In 2017 online catering marketplace Caterwings released the Best Food Destinations in the world. Of the top 10, three were in Spain: Barcelona, Madrid and San Sebastián.
San Sebastian is a city that is thoroughly in love with quality cuisine, from the humble little pintxo to three-star Michelin fare. It often tops best food destination lists and is possibly the ultimate foodie destination in Spain. Often dubbed “haute cuisine in miniature” pintxos are a delicious morsel of food that perfectly showcase local produce, from spicy guindilla peppers to fresh local seafood. For a treat, visit one of the city’s three restaurants to hold three Michelin stars. Local Basque favourites to try include salt cod, hearty stews, Idiazabal cheese and Txakoli wine.
The dramatic, wind and rain-swept north-west coast of Spain produces some of the country’s finest seafood and one of its weirdest – and most expensive – delicacies: percebes, or goose barnacles. These ugly-looking things cling to the side of the sea-battered cliffs, meaning collecting them is a difficult – and sometimes perilous – job. It’s no coincidence that Galician cuisine can be found throughout Spain, the combination of quality local dishes like Galician-style octopus, served with paprika, or juicy padrón peppers, washed down with a glass of crisp Albariño wine, is a major crowd pleaser.
From local bodegas serving cheese, ham and wine straight from the barrel to the very best Michelin star restaurants, Barcelona really has it all. Don’t miss its markets, where you can pick up fresh local produce and pull up a stool at a tapas bar stall for some freshly made treats.

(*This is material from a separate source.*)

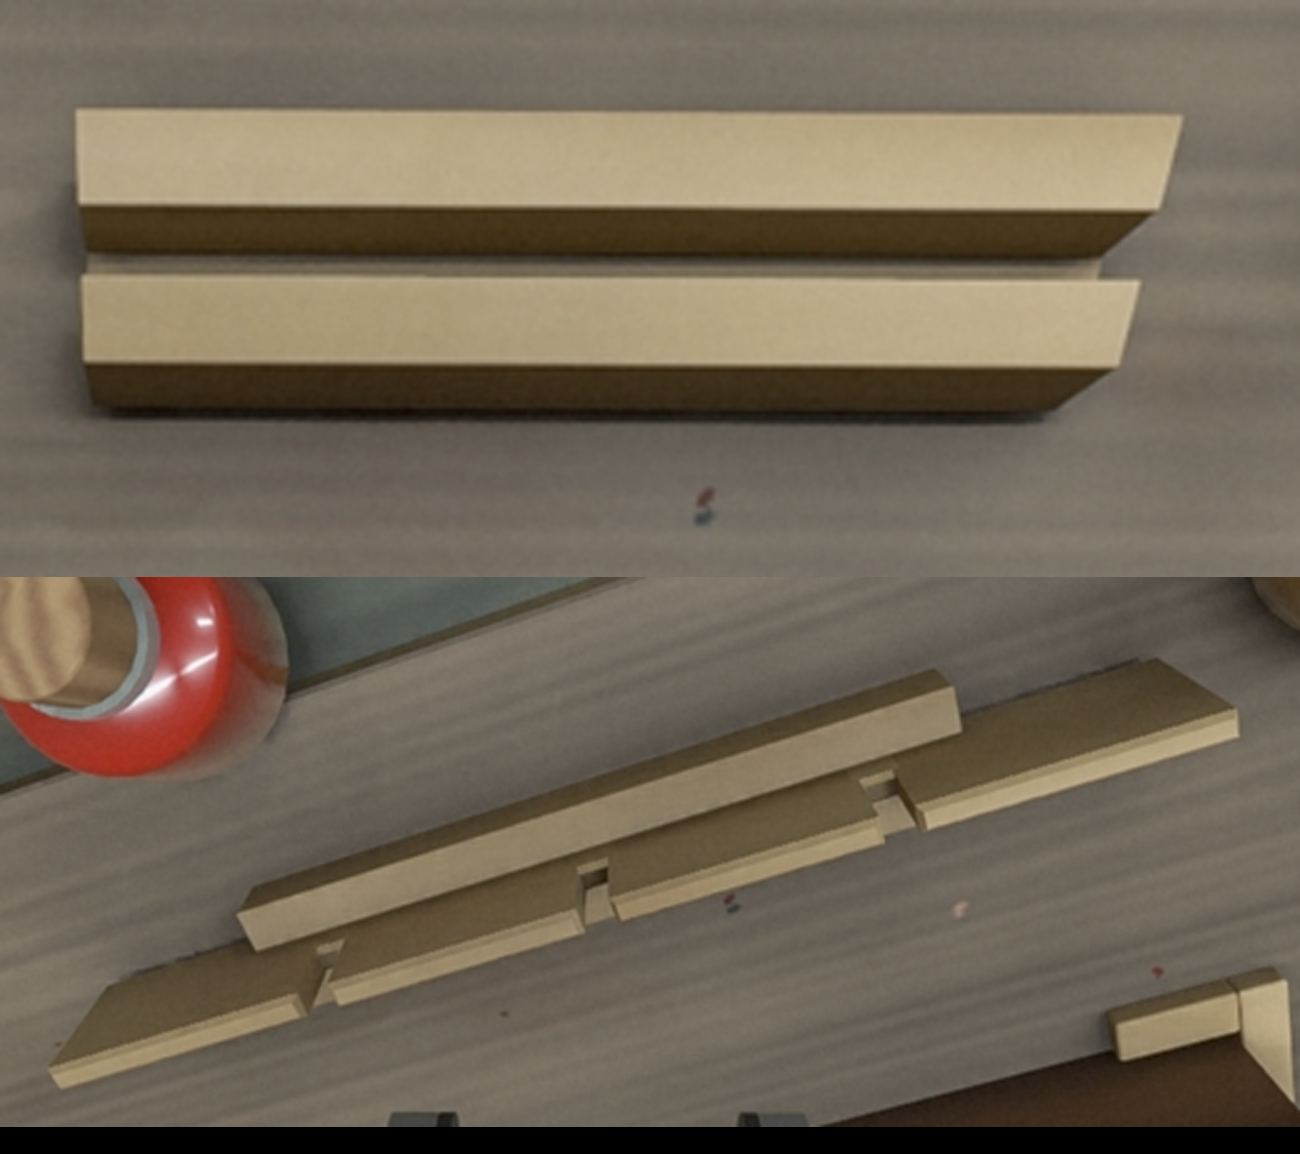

The city is also a haven for chocoholics; its many chocolate shops and granjas (dairy shops) are a must-visit for anyone with a sweet tooth. Barcelona is a great place to explore Catalan cuisine; in February and March don’t miss calçots, a kind of green onion served with romesco sauce, while summer means kicking back at one of the city’s beachside restaurants and digging into some quality seafood.
Madrid has the advantage, as Spain’s capital, of being home to cuisine from all around Spain, so if you’re eager to eat your way around the Iberian Peninsula while visiting just one city, make it the Spanish capital. Local classics – if you’re feeling adventurous – include callos (tripe) or caracoles a la Madrileña (Madrid-style snails). Neighbourhood markets like Mercado Antón Martín have excellent local produce and are a good place to stock up for a picnic in Retiro Park. Madrid is also home to some great international cuisine – it’s the only place in Europe home to a Michelin-starred Mexican restaurant and has great variety of South American offerings. Weirdly for a city 300km (186 miles) from the nearest coast, Madrid is one of the best places for fish and seafood in Spain and home to the world’s biggest fish market after Tokyo.
Girona, north-east Spain is home to El Celler de Can Roca, a three-star Michelin restaurant that was ranked as the best restaurant in the world in 2013 and 2015 by Restaurant magazine. The restaurant was opened in 1986 by the Roca brothers, Joan, Josep and Jordi, and serves traditional Catalan cuisine with a creative twist and avant-garde presentation. When you’ve had your fill of Michelin star food, head into the city’s tapas restaurants, where you can try specialities such as pollastre amb escamarlans (a delicious stew of chicken, shellfish and chocolate – yes, chocolate), sweet botifarra sausage and cream-filled pastries called xuixos.
The birthplace of paella should be on any foodie’s radar if only to try Spain’s most famous dish in the place it was actually created. A typical Valencian paella includes green and white beans, meat (chicken and/or rabbit), snails and saffron, which gives the rice a golden colour. Other varieties, including seafood, meat and vegetable, are also available widely throughout the city. Don’t miss a visit to the city’s Mercado Central to pick up some great local ingredients and sample the city’s drink, Agua de Valencia, a potent mixture of cava, orange juice, vodka and gin.
Granada was ruled by the Moors until 1492, giving the city a rich and multicultural food tradition that continues to this day. The narrow streets of the Albayzin are home to tea houses where you can have spiced tagines, sweet green tea and typical Arab sweets, while many of the city’s tapas dishes have a Moorish influence.
Granada is also famous for its free tapas; buy a drink and you’ll receive a plate of something delicious for free. Don’t miss trying the local cured ham, Jamón de Trevelez, as well as fried fish and migas, a breadcrumb dish topped with a fried egg and local sausages.